Tiene el filósofo francés Jean Paul Sartre una obra de teatro titulada: “A puerta cerrada” (Huis clos) que de algún modo trata de describir un recinto sin salida. Dentro de la habitación de un lujoso hotel se hallan encerradas tres personas que arrastran sobre su conciencia culpas cometidas en detrimento de su propia libertad, y de la libertad de otros. Una de ellas es un periodista que fue soldado y desertor, otra es una abortista, la tercera es una lesbiana. Las tres están ya muertas de algún modo, y además de estar muertas espiritualmente, están condenadas a permanecer juntas allí por toda la eternidad. Por eso en un momento de la obra una dice: “¿El infierno? el infierno son los demás”.

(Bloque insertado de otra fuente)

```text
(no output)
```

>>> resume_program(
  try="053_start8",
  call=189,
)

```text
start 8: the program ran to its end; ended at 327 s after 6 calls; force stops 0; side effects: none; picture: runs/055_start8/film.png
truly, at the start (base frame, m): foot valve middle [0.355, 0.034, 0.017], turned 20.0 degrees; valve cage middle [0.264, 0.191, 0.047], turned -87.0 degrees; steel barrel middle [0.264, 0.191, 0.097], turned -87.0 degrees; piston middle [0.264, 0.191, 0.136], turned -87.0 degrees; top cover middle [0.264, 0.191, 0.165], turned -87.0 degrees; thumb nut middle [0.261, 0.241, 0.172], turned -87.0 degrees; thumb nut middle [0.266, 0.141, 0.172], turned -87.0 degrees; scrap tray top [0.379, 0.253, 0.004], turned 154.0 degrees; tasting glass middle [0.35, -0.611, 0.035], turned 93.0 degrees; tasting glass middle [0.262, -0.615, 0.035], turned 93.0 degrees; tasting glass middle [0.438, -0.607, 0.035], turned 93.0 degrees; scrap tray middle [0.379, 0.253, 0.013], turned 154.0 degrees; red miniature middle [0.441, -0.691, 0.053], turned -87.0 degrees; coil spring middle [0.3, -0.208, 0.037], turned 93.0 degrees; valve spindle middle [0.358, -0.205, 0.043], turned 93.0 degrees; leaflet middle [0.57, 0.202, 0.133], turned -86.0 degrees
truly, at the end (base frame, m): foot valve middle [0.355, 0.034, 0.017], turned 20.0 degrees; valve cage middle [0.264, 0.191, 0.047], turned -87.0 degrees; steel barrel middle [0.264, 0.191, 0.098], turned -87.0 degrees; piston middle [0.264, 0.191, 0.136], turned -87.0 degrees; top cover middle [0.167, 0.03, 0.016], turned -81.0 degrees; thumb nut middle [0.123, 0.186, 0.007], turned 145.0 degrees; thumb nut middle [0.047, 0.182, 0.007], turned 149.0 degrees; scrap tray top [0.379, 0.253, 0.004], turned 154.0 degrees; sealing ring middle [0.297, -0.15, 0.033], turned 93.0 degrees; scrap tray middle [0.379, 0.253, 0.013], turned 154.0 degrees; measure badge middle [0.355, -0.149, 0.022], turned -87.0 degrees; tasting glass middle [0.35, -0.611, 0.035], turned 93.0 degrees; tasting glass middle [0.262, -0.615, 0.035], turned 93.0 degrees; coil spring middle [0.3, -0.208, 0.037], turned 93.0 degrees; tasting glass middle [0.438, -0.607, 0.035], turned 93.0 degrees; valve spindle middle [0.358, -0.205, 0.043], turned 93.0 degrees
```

En efecto, el infierno como aquella maldita habitación, tampoco tiene puertas. Y cuando con nuestra actitud nos cerramos en banda a los demás de algún modo estamos convirtiendo el mundo, el ambiente en el que nos desenvolvemos, nuestra vida que es esa pequeña habitación de hotel cerrada a cal y canto, en un infierno. Jesús es nuestro pastor, nuestro guía, nuestro libertador y si lo preferimos nuestro guardameta, el que detiene los disparos del contrario que trata de ganarnos la partida.
Yo me imagino cómo sonaría en los oídos de aquellos tres condenados en vida, de la obra de Sartre, la voz de Jesús en medio de la habitación que grita: “Yo soy la puerta. Quien entra por la puerta es el pastor, a este le abren y este va llamando a las ovejas y ellas le siguen y las saca afuera, las libera”.
Y en cuanto a la figura del pastor es una imagen que cruza toda la Biblia de cabo a rabo desde el Génesis, primer libro de las Sagradas Escrituras, en el que el primer oficio que se cita, referido a Abel y Lamec, es el oficio de pastor, hasta ese hermoso párrafo del Apocalipsis, el último libro de la Biblia que dice: “...el Cordero... los apacentará y los guiará hacia las fuentes de las aguas de la vida...” (7, 17).
Y luego nos encontramos con la figura de Moisés el libertador que era pastor. David fue el rey pastor. A profetas, como al profeta Amós que llaman el pastor del desierto. A reyes y a sacerdotes, a quienes se les considera también pastores... En Burundi también llamaban pastores a los jefes de las tribus tutsi que, procedentes de Etiopía se afincaron allí en el siglo XV. Con esta mentalidad no es de extrañar que quienes escuchaban a Jesús estas comparaciones comprendieran muy bien lo que decía pues sabían que un buen pastor madruga y va delante del rebaño en busca de buenos pastos y de fuentes o manantiales limpios donde abrevar el ganado. Pasa el día entre sus ovejas reuniéndolas al atardecer con ese chasquido que hace con la lengua y que ellas conocen perfectamente. Lleva en la mano el callado o vara y un zurrón al hombro y la onda como arma de defensa contra el lobo al que hace frente siempre.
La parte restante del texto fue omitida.